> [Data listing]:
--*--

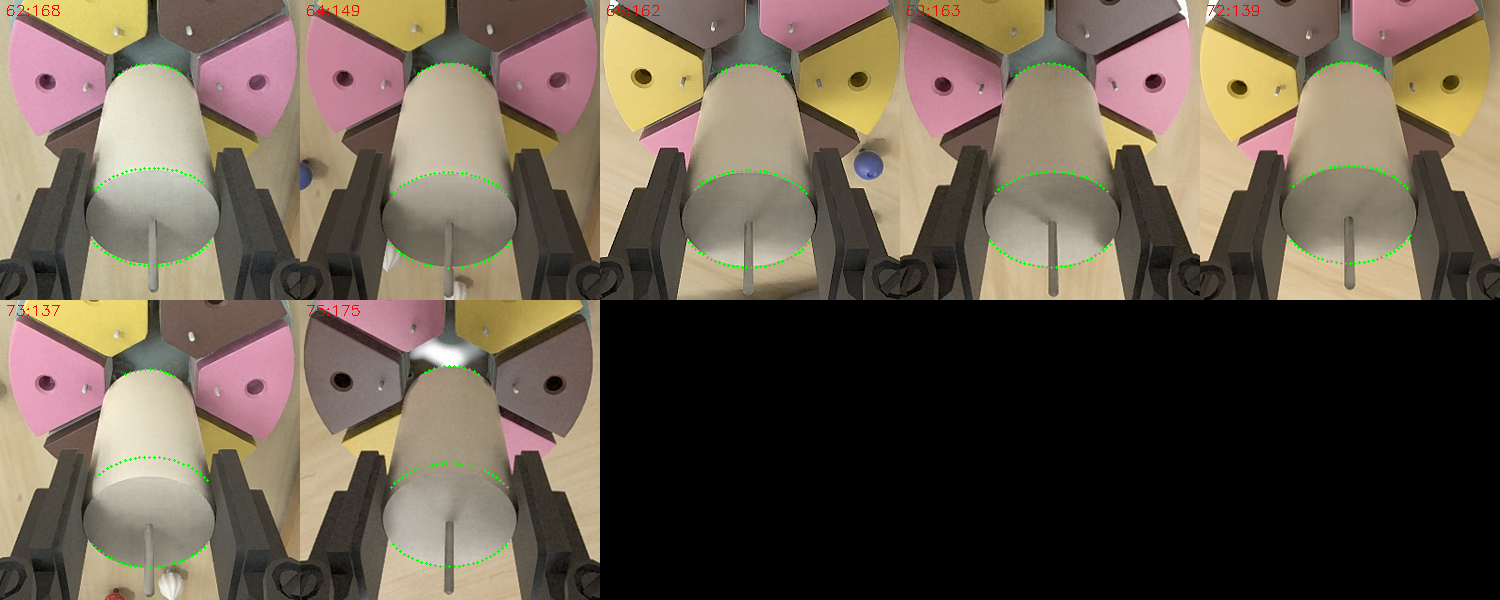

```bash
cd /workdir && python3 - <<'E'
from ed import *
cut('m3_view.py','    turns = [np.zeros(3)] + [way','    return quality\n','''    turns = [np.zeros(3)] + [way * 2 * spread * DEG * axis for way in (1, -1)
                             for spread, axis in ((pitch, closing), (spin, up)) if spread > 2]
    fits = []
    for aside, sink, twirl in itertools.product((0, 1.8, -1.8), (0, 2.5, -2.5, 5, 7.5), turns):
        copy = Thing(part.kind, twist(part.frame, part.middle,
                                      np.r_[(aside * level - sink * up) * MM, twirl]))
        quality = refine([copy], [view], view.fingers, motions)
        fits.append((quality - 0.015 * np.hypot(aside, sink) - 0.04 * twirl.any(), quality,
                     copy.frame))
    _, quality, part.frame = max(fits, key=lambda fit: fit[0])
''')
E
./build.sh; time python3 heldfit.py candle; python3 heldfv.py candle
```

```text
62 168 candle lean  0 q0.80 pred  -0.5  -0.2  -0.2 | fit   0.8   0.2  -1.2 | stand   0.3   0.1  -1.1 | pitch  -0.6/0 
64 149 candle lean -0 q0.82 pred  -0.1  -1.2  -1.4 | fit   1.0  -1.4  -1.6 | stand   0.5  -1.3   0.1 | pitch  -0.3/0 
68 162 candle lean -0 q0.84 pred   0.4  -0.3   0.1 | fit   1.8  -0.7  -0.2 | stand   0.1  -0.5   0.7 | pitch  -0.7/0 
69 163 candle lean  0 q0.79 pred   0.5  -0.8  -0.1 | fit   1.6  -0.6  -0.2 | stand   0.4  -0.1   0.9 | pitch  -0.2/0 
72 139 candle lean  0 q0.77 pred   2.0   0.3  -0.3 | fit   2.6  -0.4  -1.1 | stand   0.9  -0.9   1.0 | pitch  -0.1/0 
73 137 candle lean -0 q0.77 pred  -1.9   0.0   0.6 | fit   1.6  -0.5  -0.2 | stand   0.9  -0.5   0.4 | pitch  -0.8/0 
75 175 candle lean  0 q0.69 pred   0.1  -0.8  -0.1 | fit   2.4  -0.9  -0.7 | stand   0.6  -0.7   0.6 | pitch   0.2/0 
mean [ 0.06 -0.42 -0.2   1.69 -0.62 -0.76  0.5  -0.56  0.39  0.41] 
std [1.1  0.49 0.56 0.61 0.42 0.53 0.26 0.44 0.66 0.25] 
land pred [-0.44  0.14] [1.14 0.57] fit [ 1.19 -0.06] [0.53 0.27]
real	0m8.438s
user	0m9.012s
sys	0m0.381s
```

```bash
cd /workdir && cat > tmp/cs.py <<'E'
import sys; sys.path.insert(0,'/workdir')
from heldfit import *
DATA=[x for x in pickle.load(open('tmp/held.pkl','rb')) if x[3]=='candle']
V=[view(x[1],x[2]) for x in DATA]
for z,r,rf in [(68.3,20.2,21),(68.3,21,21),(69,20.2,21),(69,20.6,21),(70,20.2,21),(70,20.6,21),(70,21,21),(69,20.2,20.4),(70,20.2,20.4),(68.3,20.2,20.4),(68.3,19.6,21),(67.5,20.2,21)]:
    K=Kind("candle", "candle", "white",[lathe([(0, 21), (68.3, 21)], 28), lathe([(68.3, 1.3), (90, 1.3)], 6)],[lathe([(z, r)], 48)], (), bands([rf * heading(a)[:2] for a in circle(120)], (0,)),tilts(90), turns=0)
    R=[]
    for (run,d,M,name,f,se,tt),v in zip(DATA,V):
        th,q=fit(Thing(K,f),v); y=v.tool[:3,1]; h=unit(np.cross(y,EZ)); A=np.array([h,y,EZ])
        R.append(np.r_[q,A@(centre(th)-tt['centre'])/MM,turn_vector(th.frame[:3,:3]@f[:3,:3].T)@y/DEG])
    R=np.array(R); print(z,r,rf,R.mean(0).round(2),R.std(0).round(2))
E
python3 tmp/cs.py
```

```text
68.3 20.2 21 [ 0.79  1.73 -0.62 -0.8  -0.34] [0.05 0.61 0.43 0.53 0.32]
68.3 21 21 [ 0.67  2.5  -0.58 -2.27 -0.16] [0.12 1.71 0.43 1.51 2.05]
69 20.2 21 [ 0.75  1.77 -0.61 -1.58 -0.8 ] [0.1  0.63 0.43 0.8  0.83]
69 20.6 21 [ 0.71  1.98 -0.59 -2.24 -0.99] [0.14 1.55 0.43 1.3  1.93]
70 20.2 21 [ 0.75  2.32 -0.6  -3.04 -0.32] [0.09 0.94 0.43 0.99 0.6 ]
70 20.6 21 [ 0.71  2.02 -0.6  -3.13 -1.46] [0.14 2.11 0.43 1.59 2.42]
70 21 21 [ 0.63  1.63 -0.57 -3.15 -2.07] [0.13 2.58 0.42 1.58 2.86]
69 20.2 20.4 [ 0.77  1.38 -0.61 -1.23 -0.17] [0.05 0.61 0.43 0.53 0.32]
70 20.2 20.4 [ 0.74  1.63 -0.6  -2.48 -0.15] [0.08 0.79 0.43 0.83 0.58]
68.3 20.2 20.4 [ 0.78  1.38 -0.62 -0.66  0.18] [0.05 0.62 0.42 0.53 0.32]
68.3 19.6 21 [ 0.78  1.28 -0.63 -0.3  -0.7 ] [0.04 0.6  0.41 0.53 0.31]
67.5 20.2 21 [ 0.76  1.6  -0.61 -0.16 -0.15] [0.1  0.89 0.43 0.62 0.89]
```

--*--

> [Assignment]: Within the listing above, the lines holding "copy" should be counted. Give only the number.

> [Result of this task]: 3